I have a CS1K 7.0 tie trunked to a CS1K 7.5. When calling from the 7.0 site to 7.5, watching d-channel monitoring, it is inserting 104 in front of all my calls and I can't figure out why. I have checked the CDP to RLB with no DMI table inserting digits. I checked the route and there isn't anything for the INST prompt. I took a look at ESN and only using AC1, which is 9 for outside access. What am I missing? I"m sure it is something simple.
 
I tested that from the 7.5 site, that is where I am now, and when that call goes out it still shows 104 in front of the extension I am calling at the 7.0 site.
 
Your RDB shows INAC YES.
Try changing it to NO at both ends.
 
In the RDB, is your SIGO prompt set the same at both ends? ESN5 inserts digits. STD does not.
 
Should probably be ESN5 at both ends, that's how I have always done it. Typically used for Nortel to Nortel
 
I changed INAC to no on both ends, made some test calls and still seeing 104 inserted before the called number. At one point I saw a call come across that had 105xxxx, which confuses me even more.

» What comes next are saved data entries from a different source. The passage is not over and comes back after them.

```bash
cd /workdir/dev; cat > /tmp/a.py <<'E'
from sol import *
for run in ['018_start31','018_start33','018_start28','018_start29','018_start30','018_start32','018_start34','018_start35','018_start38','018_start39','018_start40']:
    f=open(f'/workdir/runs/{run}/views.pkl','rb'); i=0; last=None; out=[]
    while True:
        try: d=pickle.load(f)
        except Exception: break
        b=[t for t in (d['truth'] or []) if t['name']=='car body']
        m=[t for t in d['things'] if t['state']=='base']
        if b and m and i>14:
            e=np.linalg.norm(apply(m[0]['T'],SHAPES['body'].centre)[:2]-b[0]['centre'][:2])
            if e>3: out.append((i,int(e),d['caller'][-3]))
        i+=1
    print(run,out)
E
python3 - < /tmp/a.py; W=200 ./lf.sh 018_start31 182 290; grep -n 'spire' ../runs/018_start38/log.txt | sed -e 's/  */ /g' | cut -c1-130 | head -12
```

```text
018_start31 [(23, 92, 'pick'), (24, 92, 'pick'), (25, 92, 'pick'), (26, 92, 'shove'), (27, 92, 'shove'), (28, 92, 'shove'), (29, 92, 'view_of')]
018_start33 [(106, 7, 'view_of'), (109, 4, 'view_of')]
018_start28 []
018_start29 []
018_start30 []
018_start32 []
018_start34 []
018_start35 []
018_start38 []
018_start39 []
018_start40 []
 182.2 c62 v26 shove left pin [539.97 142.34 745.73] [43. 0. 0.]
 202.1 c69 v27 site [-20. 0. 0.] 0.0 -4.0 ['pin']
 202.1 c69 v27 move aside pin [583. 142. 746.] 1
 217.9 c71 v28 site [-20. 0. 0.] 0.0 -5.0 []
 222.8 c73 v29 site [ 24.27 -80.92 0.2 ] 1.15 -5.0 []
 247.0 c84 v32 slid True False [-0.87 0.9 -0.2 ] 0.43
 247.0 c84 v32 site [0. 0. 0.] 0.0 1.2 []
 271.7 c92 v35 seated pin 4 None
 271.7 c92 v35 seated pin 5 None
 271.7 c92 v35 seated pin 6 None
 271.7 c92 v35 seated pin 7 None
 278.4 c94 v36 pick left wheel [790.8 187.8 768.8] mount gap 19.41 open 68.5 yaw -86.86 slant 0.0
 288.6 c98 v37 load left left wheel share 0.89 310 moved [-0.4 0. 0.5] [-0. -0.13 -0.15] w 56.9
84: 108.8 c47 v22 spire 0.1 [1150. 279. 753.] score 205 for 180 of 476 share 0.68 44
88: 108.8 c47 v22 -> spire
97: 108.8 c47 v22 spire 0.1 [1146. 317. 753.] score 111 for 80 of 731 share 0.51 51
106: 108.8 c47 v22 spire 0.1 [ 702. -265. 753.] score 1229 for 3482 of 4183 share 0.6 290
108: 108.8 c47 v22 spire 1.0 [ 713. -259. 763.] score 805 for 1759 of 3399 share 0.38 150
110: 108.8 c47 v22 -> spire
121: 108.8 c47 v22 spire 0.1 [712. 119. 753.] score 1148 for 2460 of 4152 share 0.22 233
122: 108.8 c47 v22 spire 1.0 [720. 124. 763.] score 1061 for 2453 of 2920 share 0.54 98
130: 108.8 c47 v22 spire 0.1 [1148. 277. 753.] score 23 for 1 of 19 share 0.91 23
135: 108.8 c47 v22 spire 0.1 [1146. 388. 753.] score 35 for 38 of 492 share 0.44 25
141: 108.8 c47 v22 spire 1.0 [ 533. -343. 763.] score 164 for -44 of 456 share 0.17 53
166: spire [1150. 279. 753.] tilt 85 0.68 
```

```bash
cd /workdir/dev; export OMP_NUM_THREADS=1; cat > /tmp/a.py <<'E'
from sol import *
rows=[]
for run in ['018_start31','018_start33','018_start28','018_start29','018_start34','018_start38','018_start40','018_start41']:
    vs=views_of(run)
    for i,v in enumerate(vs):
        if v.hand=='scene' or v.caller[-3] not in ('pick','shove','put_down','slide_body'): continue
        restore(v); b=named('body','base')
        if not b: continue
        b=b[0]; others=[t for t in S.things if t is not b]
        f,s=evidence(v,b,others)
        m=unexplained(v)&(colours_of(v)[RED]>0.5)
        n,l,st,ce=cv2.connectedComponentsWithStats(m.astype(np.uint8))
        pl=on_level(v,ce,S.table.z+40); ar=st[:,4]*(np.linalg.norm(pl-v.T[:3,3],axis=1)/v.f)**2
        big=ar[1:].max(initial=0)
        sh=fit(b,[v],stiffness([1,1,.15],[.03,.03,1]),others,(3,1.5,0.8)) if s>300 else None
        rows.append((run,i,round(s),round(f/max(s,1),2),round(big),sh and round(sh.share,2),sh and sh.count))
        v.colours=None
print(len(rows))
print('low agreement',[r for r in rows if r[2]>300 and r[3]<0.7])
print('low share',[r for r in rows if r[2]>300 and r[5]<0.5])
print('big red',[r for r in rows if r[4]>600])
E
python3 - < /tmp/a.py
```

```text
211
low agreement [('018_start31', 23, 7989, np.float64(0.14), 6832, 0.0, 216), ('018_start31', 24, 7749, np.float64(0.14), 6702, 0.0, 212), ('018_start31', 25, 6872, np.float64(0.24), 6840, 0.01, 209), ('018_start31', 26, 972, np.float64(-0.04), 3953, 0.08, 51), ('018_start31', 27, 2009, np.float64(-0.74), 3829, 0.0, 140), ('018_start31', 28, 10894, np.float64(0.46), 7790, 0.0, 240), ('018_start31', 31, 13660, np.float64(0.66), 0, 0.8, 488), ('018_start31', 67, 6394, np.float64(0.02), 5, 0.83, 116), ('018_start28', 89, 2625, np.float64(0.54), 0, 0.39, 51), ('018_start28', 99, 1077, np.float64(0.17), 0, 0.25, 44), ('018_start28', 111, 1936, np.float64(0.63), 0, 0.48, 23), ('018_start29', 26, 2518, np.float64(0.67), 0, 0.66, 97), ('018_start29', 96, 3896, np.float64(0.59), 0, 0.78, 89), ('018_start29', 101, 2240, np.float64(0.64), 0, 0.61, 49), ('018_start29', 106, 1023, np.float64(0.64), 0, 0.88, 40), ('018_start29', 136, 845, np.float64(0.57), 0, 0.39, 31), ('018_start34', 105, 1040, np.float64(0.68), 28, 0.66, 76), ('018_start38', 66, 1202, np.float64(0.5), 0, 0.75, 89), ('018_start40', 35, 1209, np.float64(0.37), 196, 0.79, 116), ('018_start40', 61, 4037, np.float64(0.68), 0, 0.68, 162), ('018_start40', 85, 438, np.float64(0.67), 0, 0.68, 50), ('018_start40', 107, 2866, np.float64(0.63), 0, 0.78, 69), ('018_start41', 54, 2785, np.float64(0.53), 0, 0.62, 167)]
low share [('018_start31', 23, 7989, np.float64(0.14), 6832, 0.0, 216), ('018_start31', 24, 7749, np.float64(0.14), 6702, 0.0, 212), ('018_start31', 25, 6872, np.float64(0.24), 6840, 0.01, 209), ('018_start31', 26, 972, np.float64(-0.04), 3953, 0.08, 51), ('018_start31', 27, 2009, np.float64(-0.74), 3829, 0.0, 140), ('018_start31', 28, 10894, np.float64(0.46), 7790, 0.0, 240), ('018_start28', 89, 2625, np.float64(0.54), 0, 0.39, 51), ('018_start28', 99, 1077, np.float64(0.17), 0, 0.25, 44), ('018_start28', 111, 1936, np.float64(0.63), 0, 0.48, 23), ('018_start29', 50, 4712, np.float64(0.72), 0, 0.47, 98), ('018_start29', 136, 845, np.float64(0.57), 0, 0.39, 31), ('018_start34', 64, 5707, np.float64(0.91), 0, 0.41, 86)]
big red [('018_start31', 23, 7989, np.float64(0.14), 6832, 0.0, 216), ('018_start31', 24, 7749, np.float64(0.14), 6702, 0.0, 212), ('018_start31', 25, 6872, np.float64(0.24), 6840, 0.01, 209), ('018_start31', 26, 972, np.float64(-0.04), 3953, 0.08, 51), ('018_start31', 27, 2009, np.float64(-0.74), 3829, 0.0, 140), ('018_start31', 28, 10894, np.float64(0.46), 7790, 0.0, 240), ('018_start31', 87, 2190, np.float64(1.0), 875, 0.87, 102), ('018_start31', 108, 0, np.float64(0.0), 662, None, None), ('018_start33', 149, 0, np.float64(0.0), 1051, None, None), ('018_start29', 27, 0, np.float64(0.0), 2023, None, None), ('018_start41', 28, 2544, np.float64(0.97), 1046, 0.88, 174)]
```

I checked and both routes are set to ESN5 for SIGO.
 
INAC should have nothing to do with a CDP call, only BARS. But the PNI may have some bearing.
 
Yes, PNI is 00001 on both systems. I went over the RDB and the only difference I can see is with the some of the CDR options.
 
Is this a brand new set up or something that was working and now it's not?
 
This has been in place for years and now the issue, the users say, is getting worse. Used to only happen once in a while, now the users are saying that it is happening a couple of times a day.
 
So some times you dial 5500 and it goes through fine and other times it does not?
 
The digits 104 are most likely coming from the SIGO ESN5 in the RDB. Change the SIGO to STD and test. You will need ESN5 for advanced Nortel features, but you can change to test.
I have also had corruption in the RDB. The programming was correct, but I had to take it out and reprogram to get it to work.
 
I think BillCorv is spot on, sounds like corruption. I think I would out everything on both ends, do a sysload and then put it back in. Probably got hosed up during one of the upgrades since they are fairly new releases.
 
Ok, thanks for the ideas and the help today BillCorv and KCFLHRC. I'll out and rebuild it this evening and see what happens. Appreciate your time.
 
THIS IS NOT CORRUPTION!!! Traveling NCOS is a feature of ESN5 signalling, 104 or 105 that you're seeing is... 1 is the PNI, 0 is the customer and the last digit is the traveling NCOS
 
yyrkroon - you are so right. You see it in TRAC, and I guess you see it in DCH messaging - but those digits are not really dial.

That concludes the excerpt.